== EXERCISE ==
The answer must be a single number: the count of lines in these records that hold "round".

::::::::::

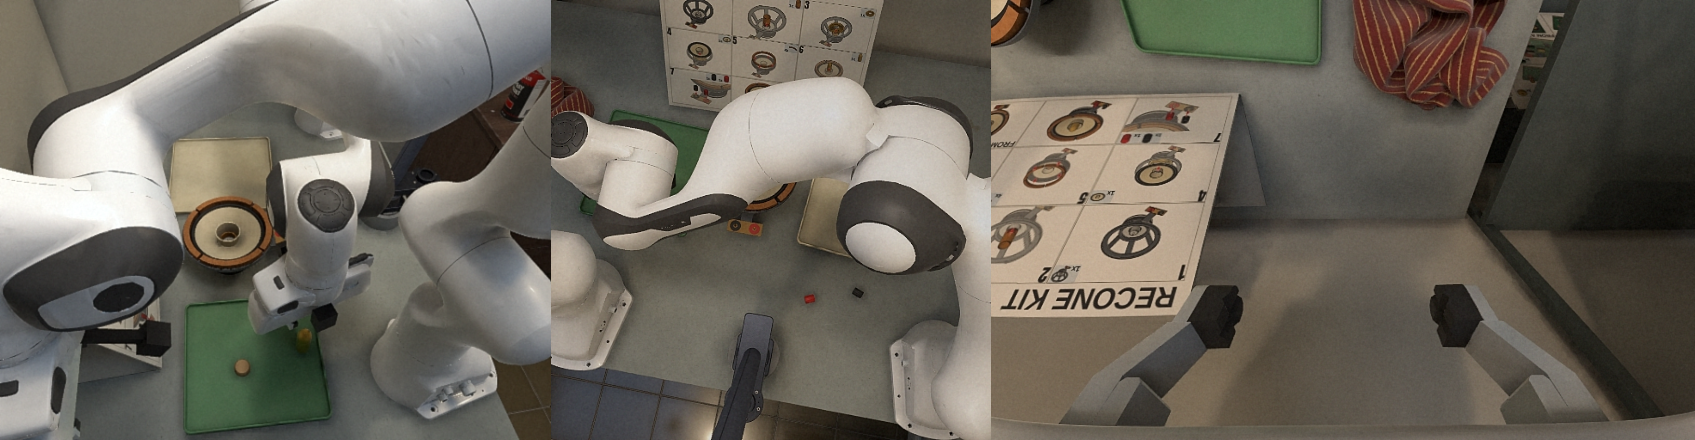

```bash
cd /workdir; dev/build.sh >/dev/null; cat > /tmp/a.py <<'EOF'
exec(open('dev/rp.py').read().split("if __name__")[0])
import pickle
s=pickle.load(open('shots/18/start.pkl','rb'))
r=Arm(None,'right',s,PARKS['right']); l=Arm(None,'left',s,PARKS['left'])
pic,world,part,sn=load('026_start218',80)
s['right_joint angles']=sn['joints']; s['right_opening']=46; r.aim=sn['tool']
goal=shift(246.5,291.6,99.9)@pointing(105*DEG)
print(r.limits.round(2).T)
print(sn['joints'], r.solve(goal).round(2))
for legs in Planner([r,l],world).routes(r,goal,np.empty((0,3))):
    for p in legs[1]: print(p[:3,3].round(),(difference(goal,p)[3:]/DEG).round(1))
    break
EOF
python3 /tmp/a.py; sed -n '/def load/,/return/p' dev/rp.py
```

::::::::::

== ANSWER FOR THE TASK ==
3